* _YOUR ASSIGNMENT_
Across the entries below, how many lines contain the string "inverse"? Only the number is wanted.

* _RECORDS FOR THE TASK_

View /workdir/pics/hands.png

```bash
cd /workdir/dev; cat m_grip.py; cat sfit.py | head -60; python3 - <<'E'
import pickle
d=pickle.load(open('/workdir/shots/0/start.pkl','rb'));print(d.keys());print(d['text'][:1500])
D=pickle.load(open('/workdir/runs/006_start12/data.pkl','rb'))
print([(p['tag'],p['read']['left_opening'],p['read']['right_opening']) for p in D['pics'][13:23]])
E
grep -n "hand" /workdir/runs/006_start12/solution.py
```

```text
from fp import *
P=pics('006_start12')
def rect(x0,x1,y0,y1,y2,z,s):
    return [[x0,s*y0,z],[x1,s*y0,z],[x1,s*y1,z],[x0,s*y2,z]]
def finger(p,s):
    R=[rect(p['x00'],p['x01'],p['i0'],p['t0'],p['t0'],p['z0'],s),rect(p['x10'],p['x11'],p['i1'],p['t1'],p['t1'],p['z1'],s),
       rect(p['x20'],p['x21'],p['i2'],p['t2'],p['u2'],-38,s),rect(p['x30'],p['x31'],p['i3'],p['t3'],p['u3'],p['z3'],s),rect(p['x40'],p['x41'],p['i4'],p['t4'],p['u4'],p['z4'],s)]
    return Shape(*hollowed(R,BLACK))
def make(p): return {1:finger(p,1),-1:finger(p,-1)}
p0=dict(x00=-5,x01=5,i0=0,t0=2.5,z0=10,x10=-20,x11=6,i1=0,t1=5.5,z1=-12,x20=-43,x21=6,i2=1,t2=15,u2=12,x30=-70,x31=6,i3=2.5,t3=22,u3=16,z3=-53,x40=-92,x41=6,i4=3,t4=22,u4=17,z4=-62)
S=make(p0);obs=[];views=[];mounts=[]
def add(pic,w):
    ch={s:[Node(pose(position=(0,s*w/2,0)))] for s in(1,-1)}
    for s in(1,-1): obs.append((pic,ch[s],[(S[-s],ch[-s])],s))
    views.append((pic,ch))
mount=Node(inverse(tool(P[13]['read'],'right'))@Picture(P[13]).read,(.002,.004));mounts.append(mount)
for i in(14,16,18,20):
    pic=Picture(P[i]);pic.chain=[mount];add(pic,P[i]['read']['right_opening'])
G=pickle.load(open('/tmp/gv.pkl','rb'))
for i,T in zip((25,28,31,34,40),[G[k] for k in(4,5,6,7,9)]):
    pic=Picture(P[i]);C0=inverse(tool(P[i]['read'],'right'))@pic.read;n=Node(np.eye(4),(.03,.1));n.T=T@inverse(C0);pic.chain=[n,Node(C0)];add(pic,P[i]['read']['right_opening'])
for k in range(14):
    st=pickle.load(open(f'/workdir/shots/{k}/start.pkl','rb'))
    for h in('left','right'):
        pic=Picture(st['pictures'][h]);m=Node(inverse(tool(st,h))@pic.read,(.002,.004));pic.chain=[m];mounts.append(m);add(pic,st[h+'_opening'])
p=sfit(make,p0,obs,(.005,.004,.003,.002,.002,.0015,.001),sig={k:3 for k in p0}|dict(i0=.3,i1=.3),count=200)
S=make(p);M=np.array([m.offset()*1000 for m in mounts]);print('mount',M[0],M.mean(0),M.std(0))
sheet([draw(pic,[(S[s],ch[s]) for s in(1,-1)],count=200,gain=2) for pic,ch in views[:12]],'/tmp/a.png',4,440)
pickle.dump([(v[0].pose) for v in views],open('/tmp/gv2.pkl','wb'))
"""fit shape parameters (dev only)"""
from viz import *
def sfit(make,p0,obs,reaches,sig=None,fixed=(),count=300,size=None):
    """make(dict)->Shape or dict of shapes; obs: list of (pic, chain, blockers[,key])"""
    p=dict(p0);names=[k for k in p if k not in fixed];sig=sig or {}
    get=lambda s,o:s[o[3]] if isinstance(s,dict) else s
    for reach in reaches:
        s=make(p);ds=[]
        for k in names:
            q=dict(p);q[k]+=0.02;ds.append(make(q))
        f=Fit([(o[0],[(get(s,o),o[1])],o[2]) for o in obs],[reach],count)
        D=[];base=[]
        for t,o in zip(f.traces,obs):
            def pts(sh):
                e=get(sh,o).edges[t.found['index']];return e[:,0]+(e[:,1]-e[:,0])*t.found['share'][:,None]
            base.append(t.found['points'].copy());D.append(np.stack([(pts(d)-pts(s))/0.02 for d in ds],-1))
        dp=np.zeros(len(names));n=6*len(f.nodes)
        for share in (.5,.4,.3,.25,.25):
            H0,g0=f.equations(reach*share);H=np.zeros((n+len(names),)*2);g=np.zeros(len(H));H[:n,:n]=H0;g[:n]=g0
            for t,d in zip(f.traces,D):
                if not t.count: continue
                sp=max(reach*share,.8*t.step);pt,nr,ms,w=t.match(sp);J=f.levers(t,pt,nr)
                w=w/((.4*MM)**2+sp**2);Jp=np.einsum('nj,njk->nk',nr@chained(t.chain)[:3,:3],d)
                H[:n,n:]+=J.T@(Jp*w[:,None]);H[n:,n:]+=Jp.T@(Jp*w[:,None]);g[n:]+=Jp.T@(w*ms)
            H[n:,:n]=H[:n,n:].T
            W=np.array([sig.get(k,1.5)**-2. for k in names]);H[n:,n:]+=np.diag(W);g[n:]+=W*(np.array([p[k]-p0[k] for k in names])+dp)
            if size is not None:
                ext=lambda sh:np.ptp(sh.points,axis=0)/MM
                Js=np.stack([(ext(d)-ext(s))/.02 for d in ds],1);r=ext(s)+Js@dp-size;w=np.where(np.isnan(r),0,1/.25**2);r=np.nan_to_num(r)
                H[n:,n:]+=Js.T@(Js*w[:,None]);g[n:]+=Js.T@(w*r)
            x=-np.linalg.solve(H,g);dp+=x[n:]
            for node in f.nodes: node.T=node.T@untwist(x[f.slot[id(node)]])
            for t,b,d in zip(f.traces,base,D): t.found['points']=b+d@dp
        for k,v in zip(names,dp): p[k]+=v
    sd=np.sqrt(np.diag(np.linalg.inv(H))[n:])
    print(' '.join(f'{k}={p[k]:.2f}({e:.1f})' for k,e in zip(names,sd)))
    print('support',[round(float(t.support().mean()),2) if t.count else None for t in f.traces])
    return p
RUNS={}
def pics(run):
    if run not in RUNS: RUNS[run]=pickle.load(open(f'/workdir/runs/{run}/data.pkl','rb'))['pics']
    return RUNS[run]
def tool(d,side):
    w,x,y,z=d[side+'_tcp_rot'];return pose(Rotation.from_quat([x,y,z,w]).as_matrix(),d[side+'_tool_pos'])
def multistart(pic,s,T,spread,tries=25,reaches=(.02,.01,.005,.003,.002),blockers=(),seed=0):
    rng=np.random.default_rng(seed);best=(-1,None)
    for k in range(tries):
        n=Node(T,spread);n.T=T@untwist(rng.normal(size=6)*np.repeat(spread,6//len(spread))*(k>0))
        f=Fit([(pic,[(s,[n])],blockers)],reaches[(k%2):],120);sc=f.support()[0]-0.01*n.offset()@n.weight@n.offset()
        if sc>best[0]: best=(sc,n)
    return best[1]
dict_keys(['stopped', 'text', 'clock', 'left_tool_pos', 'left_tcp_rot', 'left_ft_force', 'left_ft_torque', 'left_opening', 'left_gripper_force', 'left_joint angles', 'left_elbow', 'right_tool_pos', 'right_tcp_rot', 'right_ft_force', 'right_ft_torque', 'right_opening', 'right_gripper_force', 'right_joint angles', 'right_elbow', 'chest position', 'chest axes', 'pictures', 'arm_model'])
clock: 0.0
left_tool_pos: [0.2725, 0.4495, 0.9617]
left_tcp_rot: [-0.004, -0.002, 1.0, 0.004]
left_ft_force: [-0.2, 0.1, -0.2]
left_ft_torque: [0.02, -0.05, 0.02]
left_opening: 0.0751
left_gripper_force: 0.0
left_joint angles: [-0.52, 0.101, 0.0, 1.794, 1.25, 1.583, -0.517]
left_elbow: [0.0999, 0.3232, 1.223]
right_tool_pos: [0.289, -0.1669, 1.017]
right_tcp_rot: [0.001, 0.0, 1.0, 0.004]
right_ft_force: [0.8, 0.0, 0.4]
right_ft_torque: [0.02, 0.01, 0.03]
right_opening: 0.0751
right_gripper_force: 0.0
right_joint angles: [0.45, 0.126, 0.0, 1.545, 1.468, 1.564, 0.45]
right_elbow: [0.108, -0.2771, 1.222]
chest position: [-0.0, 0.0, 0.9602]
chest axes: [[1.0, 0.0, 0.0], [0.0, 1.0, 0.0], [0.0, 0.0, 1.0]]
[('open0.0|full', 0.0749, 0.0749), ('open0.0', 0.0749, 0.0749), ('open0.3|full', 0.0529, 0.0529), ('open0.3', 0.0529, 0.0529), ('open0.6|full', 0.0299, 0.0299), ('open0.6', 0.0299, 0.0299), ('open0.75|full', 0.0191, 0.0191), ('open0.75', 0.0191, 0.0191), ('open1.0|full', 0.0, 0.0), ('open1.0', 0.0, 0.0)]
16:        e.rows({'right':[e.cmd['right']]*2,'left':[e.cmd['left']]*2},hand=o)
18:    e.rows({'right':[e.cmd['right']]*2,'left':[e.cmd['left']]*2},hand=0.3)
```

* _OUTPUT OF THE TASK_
3